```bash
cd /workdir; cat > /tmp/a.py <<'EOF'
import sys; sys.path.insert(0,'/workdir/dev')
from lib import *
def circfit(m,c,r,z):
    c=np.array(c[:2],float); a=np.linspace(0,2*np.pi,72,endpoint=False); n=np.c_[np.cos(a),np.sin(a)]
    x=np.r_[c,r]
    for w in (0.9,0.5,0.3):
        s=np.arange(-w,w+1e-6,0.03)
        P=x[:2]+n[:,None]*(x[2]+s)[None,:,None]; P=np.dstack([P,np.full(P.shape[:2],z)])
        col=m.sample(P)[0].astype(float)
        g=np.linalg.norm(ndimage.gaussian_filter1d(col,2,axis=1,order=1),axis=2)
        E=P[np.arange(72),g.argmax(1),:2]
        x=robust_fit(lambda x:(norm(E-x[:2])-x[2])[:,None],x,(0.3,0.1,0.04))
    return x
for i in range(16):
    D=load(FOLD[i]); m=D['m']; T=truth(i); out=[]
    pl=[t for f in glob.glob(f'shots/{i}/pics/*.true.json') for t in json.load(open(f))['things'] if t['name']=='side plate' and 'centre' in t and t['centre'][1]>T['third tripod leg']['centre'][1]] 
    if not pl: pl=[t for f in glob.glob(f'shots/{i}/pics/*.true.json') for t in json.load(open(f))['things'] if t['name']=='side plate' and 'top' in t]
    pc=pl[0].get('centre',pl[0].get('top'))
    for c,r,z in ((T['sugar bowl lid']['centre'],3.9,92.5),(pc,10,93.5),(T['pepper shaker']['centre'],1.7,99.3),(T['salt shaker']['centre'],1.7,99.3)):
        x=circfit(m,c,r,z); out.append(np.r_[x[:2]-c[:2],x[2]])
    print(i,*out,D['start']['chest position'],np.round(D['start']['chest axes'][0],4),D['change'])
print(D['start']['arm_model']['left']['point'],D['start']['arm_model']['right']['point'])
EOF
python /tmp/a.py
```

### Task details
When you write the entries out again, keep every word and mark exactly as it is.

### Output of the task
```bash
cd /workdir; cat > /tmp/a.py <<'EOF'
import sys; sys.path.insert(0,'/workdir/dev')
from lib import *
def circfit(m,c,r,z):
    c=np.array(c[:2],float); a=np.linspace(0,2*np.pi,72,endpoint=False); n=np.c_[np.cos(a),np.sin(a)]
    x=np.r_[c,r]
    for w in (0.9,0.5,0.3):
        s=np.arange(-w,w+1e-6,0.03)
        P=x[:2]+n[:,None]*(x[2]+s)[None,:,None]; P=np.dstack([P,np.full(P.shape[:2],z)])
        col=m.sample(P)[0].astype(float)
        g=np.linalg.norm(ndimage.gaussian_filter1d(col,2,axis=1,order=1),axis=2)
        E=P[np.arange(72),g.argmax(1),:2]
        x=robust_fit(lambda x:(norm(E-x[:2])-x[2])[:,None],x,(0.3,0.1,0.04))
    return x
for i in range(16):
    D=load(FOLD[i]); m=D['m']; T=truth(i); out=[]
    pl=[t for f in glob.glob(f'shots/{i}/pics/*.true.json') for t in json.load(open(f))['things'] if t['name']=='side plate' and 'centre' in t and t['centre'][1]>T['third tripod leg']['centre'][1]] 
    if not pl: pl=[t for f in glob.glob(f'shots/{i}/pics/*.true.json') for t in json.load(open(f))['things'] if t['name']=='side plate' and 'top' in t]
    pc=pl[0].get('centre',pl[0].get('top'))
    for c,r,z in ((T['sugar bowl lid']['centre'],3.9,92.5),(pc,10,93.5),(T['pepper shaker']['centre'],1.7,99.3),(T['salt shaker']['centre'],1.7,99.3)):
        x=circfit(m,c,r,z); out.append(np.r_[x[:2]-c[:2],x[2]])
    print(i,*out,D['start']['chest position'],np.round(D['start']['chest axes'][0],4),D['change'])
print(D['start']['arm_model']['left']['point'],D['start']['arm_model']['right']['point'])
EOF
python /tmp/a.py
```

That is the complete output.